Published
I work in a busy level 2 trauma center and May first the er is going to be with out paper. Our director says that we will be one of the first er's to go to computer charting...is this correct does anyone out there use them at their er? If so how does it work? As a member of younger generation i welcome the change and look forward to decreasing all of the time spent double and triple charting things. the part i fear is the changeover and the famous bugs in the system. if you have paperless er how did the change affect your er?
My ED is soon going to a computerized system- no more chalkboard. I am terrified that it will make me insane. in the training sessions, it all seemed to work pretty well, but for the real thing, help, Tomarro will be my first day on since the system has started, so I'll let you know how it goes. But I am really scared, I had computer charting in the ICU and it was great, but the ICU, well, it isn't the ER
Hello,
We are going live with our new computerized system Ameolior, on June first at the same time we open our new ED. I will let you know how it goes! It will be nice to be able to access the chart even if the Docs have it. The rest looks pretty confusing right now. We are trialing part of the system in Triage and things seem to being going okay so far!
Y2KRN
So far, our new system has not been all that bad, though it did reduce two nurses to tears during the first week, (ugh,) It was billed as a system that never goes down (I had to wonder about this) day one, it crashed, and about a week ago our ED managed to overwhelm the system and crashed it as well... I guess we are busier than the IT guys imagined...
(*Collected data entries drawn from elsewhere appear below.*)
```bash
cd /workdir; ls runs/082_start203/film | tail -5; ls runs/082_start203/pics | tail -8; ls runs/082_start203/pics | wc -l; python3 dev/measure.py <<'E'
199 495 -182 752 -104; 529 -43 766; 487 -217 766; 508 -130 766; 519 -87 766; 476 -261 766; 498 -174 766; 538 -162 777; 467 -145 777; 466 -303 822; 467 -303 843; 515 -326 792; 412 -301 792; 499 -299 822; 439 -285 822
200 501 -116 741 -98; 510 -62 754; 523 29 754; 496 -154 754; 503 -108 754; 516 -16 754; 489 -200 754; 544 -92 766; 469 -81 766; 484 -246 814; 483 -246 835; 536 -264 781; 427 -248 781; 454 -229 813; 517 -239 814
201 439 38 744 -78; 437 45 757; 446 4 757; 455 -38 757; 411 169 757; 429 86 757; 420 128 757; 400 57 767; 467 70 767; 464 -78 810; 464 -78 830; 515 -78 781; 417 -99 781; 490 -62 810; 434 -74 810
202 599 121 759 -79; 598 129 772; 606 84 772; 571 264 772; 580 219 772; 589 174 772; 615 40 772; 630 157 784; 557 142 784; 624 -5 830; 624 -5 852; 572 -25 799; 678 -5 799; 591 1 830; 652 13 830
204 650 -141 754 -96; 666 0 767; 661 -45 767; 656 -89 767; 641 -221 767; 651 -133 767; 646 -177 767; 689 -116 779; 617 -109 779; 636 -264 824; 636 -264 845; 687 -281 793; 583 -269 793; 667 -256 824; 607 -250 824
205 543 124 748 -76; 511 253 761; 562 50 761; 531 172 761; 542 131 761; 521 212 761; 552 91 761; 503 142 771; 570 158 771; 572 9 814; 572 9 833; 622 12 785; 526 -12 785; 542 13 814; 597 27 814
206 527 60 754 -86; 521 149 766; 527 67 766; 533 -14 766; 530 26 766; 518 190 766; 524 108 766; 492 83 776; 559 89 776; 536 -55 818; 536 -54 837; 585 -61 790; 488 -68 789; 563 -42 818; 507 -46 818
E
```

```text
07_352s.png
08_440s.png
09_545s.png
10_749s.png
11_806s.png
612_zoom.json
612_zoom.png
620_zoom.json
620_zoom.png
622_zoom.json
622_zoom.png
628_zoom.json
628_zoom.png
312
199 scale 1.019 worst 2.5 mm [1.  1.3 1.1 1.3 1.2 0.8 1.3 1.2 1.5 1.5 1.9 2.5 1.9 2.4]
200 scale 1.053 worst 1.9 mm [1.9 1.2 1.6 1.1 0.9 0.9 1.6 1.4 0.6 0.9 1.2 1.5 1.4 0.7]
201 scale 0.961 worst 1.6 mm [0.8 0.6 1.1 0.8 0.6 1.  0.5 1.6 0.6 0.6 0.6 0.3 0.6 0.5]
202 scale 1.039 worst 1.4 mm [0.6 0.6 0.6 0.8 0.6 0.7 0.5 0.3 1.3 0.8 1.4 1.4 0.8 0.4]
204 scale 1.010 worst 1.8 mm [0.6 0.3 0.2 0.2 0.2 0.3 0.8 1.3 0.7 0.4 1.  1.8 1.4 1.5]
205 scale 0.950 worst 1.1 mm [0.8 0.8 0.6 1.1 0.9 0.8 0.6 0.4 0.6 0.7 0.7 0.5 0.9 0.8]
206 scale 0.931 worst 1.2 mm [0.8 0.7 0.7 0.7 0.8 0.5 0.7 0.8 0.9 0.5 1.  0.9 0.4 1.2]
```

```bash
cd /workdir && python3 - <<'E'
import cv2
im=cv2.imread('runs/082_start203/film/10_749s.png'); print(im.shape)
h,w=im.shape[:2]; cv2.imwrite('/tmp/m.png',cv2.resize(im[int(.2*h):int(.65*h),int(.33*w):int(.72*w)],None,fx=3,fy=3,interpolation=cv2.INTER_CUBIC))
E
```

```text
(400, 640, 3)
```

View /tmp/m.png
We have it in our Ambulator Surgery Centre of my hospital, it's ok as long as you have enough computers to do your charting. We have about 35 nurses for post\pre-op, and about 300 cases a day. It gets hairy sometimes trying to find a PC. we have about 10 PC's for 35 nurses, plus the other staff. Go figure.
Brett
I come from the before and after world of computer/paper charting..When we finally went to computers, at first I thought that would be nuts. It was WONDERFUL! Now, in my newest facility we are doing paperwork and I can only glance longingly at the computer we use to put orders in because I MISS THE COMPUTER AND LACK OF PAPERWORK PAPERWORK PAPERWORK! Don't know how that would work in the ER...Let us know! :)
We've tried meditech and dropped it for E.D. charting, but must use it for order entry and inhouse communications. (out dated and slow!, time intensive and negatively affected our efficiency!)
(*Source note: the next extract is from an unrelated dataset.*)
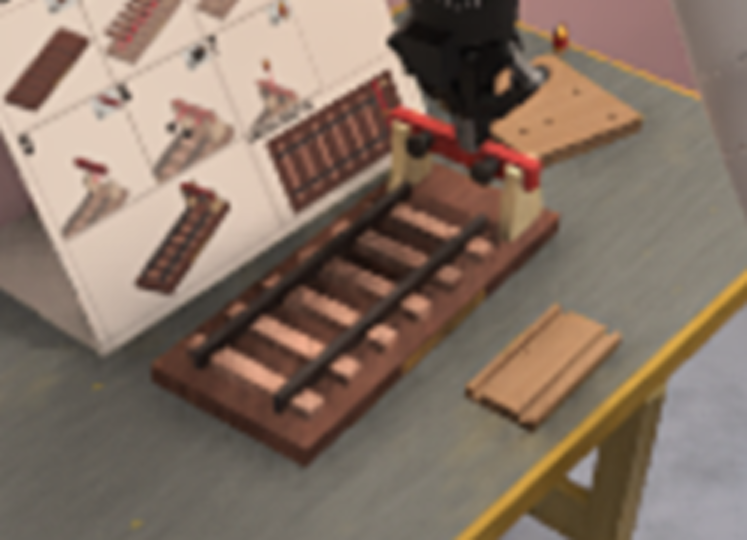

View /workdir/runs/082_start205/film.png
We tried Ibex and it had its good and bad sides, not too hard to learn and did regurgitate some hx info when you pulled a pt up, if they had been there since the program was in place. It got dropped for the internet access(server was offsite, used internet access)
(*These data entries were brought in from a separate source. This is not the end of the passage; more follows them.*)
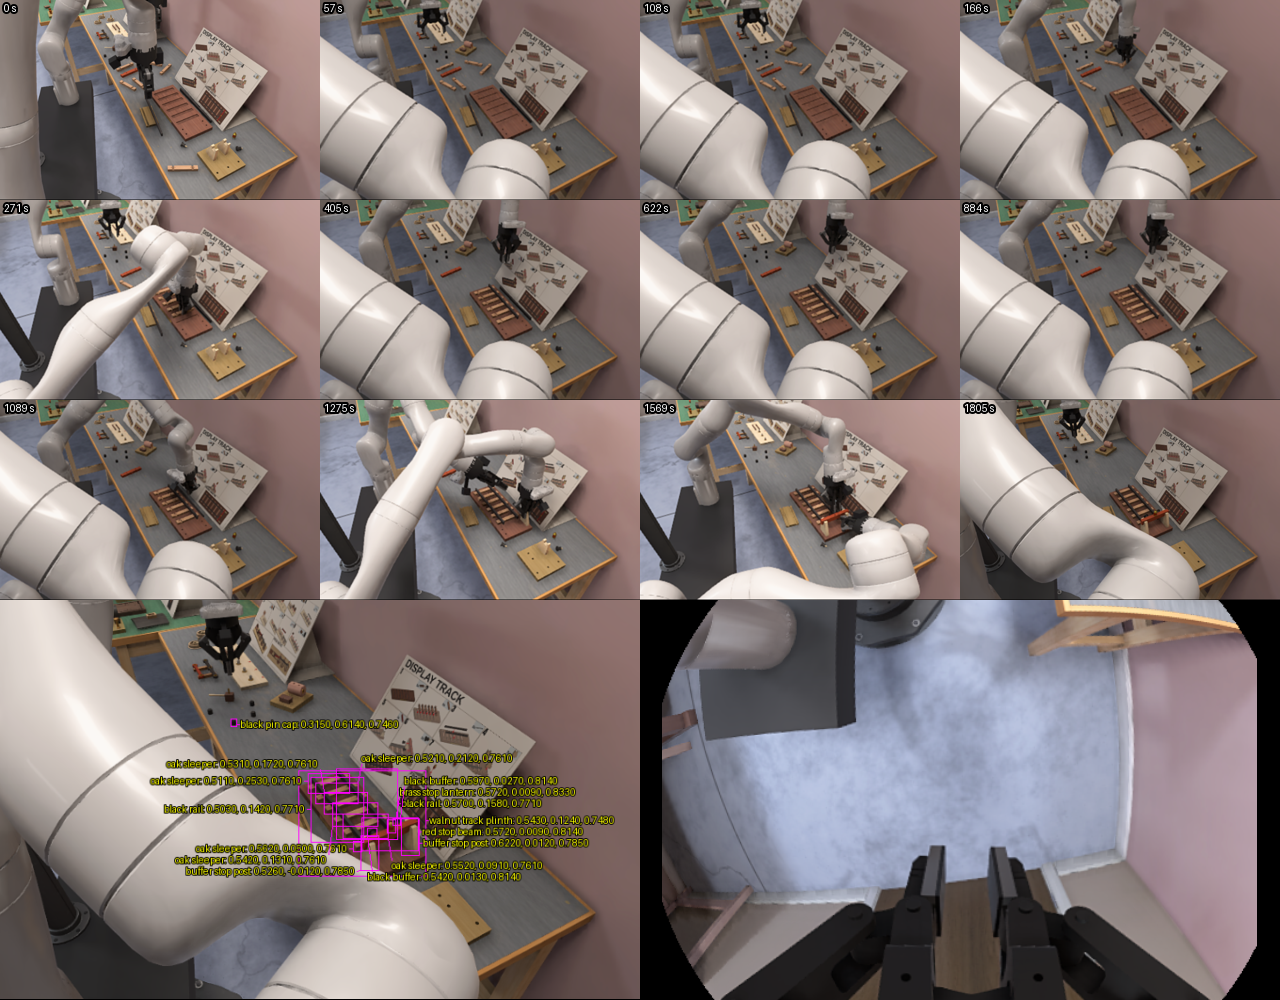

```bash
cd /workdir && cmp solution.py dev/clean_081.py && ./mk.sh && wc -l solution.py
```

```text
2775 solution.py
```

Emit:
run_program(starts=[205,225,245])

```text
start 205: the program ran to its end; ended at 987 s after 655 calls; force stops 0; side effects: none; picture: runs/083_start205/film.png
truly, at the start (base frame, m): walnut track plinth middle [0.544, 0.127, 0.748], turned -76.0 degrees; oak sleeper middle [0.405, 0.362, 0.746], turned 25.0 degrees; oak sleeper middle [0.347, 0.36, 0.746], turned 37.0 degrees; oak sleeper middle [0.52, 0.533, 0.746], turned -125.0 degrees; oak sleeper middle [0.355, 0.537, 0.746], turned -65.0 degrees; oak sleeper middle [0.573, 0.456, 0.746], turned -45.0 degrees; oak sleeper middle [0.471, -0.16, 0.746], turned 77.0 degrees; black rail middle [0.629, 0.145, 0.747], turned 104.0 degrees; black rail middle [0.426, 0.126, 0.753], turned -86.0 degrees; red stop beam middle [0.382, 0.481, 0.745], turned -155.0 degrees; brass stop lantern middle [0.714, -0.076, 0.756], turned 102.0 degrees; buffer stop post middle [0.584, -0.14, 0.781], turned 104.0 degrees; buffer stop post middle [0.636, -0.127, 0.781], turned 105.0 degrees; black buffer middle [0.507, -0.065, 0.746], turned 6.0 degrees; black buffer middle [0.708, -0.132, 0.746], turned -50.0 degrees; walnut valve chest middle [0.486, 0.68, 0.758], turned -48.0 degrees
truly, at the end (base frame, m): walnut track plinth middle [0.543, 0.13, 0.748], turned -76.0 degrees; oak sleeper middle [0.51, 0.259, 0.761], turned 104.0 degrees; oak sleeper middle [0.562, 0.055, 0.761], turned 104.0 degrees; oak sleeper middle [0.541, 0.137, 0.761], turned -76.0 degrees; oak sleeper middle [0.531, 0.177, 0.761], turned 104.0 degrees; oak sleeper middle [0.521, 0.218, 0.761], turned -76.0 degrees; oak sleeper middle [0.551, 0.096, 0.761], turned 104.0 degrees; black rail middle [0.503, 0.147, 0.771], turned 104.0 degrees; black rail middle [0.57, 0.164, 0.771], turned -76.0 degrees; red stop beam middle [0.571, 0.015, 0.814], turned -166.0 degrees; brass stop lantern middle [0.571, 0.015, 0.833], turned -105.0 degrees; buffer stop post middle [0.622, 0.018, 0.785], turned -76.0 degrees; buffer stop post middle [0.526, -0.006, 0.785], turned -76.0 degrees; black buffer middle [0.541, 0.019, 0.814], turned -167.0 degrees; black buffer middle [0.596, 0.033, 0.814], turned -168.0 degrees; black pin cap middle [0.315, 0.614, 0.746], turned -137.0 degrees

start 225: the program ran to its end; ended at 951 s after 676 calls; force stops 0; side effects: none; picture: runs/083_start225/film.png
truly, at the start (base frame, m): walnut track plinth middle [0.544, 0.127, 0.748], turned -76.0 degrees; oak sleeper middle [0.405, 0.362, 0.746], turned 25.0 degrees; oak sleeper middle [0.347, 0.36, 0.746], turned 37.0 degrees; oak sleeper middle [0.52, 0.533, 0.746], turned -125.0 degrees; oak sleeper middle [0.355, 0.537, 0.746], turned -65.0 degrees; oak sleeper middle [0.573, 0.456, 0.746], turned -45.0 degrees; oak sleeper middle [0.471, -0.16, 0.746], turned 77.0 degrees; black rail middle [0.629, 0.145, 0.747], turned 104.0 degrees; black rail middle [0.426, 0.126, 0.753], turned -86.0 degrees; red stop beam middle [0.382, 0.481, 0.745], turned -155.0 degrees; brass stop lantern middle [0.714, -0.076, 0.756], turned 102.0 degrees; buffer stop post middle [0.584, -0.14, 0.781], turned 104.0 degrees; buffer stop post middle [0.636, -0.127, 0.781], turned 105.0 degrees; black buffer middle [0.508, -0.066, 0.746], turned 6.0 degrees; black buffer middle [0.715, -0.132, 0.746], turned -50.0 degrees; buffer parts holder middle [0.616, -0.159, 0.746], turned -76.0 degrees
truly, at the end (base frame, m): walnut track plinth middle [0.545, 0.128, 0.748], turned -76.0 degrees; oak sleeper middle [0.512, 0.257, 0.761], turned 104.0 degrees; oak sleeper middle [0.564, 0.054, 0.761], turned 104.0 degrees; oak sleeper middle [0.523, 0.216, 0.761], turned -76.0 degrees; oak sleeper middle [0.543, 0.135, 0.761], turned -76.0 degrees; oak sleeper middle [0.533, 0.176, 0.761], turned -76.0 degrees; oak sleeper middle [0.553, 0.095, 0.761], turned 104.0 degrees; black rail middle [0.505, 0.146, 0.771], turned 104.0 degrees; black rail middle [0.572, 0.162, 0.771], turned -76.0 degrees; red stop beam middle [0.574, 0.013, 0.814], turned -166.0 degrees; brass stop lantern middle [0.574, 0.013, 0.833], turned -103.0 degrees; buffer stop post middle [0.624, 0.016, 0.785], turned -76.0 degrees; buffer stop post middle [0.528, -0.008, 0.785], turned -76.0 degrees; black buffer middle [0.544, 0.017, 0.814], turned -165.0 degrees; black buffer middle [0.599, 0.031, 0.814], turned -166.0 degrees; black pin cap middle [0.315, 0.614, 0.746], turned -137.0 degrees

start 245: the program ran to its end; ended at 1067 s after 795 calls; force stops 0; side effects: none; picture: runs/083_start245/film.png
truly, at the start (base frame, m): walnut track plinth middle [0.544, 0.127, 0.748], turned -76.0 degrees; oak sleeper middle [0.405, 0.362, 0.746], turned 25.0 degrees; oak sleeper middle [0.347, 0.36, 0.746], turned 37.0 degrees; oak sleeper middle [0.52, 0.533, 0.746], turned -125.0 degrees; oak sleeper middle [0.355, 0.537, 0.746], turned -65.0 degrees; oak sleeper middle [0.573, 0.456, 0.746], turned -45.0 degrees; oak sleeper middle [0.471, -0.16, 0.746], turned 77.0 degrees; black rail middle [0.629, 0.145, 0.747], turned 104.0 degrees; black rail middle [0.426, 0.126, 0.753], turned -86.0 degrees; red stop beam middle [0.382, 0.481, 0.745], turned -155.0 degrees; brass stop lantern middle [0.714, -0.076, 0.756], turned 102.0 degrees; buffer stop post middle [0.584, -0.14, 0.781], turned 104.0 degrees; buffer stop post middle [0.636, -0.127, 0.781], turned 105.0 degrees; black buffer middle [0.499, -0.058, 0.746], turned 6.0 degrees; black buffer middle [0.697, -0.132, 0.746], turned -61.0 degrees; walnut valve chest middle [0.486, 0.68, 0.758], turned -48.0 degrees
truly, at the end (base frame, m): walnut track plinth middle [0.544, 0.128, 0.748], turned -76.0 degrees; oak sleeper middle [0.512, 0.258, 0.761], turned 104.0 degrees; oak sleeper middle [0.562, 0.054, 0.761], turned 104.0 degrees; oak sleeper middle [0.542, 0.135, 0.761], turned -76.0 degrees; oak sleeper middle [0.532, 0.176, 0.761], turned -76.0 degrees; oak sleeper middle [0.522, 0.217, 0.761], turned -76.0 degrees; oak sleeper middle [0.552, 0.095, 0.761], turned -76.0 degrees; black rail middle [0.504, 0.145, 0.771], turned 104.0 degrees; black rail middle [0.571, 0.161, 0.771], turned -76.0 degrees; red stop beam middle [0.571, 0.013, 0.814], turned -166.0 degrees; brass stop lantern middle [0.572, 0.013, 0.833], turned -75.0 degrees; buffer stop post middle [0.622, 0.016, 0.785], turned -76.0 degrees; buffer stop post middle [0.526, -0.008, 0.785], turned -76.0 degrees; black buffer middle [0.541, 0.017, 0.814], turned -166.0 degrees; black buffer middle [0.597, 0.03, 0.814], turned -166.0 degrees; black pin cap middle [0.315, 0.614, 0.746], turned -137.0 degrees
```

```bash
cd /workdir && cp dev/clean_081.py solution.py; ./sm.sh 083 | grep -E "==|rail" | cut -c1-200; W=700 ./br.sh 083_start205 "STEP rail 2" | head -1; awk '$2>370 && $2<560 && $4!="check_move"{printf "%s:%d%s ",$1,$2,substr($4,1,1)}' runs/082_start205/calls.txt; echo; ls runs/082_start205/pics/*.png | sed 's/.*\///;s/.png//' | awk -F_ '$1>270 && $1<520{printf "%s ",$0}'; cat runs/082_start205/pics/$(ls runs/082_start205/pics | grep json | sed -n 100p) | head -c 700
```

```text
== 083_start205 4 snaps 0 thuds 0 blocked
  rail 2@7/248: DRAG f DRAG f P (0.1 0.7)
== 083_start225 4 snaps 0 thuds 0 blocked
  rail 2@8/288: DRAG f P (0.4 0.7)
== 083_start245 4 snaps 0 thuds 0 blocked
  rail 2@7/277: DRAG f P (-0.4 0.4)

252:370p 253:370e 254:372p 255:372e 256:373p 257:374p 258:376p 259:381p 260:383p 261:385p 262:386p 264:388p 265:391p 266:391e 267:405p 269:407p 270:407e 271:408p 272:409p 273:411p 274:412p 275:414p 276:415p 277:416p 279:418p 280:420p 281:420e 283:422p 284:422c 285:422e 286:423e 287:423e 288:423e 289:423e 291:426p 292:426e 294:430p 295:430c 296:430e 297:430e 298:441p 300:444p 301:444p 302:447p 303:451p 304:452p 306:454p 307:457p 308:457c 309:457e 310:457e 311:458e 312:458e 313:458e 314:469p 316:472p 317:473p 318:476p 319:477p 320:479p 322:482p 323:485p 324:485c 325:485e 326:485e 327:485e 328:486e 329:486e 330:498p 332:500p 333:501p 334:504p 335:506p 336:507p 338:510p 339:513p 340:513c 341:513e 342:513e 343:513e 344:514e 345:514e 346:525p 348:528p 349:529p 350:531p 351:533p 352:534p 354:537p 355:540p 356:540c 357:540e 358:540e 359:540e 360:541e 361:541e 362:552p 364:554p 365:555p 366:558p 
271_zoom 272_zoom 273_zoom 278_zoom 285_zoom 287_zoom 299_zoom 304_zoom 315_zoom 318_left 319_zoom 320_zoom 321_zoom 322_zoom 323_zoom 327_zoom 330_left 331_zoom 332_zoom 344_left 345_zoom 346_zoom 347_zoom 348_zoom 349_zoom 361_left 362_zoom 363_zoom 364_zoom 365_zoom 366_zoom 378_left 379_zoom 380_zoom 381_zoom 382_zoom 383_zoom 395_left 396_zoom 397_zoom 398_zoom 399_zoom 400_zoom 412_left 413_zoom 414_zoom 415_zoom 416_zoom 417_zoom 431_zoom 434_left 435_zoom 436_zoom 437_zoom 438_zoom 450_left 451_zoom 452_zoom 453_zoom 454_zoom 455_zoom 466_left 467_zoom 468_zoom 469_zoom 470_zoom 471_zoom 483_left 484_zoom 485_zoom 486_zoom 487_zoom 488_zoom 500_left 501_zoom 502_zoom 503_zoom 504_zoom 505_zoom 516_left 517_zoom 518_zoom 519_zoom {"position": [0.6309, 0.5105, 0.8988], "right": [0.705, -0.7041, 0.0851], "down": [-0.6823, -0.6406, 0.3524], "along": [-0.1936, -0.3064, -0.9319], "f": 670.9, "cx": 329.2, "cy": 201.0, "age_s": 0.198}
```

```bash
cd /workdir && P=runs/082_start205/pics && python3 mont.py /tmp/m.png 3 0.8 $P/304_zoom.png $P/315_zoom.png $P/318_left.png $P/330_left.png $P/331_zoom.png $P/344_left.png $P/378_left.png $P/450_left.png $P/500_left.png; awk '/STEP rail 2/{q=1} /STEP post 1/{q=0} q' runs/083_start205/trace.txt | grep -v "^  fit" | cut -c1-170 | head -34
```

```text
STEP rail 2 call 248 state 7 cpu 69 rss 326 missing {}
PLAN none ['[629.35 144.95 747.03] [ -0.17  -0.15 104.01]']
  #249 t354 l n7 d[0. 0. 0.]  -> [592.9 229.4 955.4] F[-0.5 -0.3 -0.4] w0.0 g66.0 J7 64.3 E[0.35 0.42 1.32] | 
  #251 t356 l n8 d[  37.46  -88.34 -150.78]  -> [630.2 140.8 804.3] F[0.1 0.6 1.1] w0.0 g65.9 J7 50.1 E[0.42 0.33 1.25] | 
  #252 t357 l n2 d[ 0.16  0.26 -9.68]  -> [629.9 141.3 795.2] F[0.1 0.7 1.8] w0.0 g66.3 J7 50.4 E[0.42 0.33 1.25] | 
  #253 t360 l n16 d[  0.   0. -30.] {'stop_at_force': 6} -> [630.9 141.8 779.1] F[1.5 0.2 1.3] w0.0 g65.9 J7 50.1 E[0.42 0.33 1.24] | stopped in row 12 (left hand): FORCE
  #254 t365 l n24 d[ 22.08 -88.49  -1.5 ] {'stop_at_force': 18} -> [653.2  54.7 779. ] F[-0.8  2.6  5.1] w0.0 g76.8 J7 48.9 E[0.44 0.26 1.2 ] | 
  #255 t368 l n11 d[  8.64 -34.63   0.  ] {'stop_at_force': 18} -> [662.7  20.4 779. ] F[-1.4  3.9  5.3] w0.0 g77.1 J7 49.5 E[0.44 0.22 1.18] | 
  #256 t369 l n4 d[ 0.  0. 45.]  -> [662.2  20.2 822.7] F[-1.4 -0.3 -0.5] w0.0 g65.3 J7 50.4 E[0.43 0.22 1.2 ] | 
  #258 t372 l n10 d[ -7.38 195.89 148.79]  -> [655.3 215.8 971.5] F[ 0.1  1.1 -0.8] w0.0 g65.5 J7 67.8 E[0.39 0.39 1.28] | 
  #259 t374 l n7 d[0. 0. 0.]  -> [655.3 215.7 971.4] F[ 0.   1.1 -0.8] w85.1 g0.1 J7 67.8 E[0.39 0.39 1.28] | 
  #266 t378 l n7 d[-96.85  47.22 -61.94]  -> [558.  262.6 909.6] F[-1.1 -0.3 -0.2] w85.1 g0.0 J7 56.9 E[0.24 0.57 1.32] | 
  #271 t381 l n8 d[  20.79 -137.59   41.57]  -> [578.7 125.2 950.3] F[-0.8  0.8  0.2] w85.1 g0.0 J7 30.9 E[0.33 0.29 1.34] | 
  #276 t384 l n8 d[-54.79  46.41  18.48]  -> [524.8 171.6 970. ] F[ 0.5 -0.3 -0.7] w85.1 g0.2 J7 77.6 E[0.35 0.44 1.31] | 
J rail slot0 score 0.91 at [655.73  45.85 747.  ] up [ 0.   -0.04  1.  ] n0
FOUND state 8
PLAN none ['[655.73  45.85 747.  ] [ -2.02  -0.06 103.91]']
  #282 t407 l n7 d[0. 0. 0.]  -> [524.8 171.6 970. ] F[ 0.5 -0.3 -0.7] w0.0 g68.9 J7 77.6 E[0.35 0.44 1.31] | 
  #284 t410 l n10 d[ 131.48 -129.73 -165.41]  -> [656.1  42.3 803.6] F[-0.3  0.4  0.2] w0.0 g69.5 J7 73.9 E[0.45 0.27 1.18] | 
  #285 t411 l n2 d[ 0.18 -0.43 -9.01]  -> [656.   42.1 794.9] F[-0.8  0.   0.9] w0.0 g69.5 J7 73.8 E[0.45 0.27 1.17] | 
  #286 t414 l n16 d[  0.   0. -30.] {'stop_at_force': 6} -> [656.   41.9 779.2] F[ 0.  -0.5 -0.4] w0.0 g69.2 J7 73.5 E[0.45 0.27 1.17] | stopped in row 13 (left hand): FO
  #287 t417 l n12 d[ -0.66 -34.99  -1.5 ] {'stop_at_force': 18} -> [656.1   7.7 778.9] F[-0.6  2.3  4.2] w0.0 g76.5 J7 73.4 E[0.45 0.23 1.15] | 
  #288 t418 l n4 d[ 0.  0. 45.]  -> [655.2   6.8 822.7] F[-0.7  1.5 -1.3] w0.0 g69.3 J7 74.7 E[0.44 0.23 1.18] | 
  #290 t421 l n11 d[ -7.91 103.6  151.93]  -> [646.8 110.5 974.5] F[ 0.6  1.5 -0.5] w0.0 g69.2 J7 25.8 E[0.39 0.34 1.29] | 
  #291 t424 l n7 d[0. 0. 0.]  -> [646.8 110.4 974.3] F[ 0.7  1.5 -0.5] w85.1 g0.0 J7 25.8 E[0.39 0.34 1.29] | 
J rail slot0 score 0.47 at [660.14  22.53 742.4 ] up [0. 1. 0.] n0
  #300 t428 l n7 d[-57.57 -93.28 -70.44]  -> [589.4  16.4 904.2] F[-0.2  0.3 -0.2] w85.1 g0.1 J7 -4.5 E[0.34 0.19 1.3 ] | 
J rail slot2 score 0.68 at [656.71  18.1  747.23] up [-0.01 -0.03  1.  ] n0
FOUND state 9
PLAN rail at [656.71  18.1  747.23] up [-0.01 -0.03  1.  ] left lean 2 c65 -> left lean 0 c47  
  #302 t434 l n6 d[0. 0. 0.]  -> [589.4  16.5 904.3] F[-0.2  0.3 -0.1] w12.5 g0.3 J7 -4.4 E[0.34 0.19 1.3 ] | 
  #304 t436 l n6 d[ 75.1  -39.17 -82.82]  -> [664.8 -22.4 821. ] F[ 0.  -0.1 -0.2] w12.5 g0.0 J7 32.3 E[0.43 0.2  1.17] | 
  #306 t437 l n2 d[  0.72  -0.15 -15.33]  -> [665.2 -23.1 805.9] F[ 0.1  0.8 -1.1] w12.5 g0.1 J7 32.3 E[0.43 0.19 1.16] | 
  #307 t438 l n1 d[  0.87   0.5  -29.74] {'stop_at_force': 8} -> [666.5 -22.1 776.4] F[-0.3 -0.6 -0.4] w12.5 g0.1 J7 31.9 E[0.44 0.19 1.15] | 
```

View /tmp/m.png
We have used t-systems for some time in paper form and will be going to computerized version next week. Will be interesing to see how it goes. Am hoping it is as good as it looks!
emergency
7 Posts
We have been using EMSTAT in the very busy Level II trauma ctr here in Melbourne Fl for about 1.5 years now, and most of us love it. The best part is that you can actually READ the md orders, and the worst part is the timing of your nursing notes. When it's total chaos, instead of "retiming" the notes (an option in EMSTAT), sometimes I write a note and state "at 1230 pm primary assessment done, late entry d/t hands on pt care". Haven't gotten written up yet, so it must be acceptable. If you have a good systems administrator, they can add anything you want to the assessment choices also. For instance, just the other day I realized that most of my "chest pain" people are actually describing it as "chest pressure". Not a big difference to us, but the administrator was able to add pressure to the choices, therefor making it much more specific. Good luck, I think you will really like it. Also when the admitting md calls to give orders, everything is right there on the screen as you take the orders.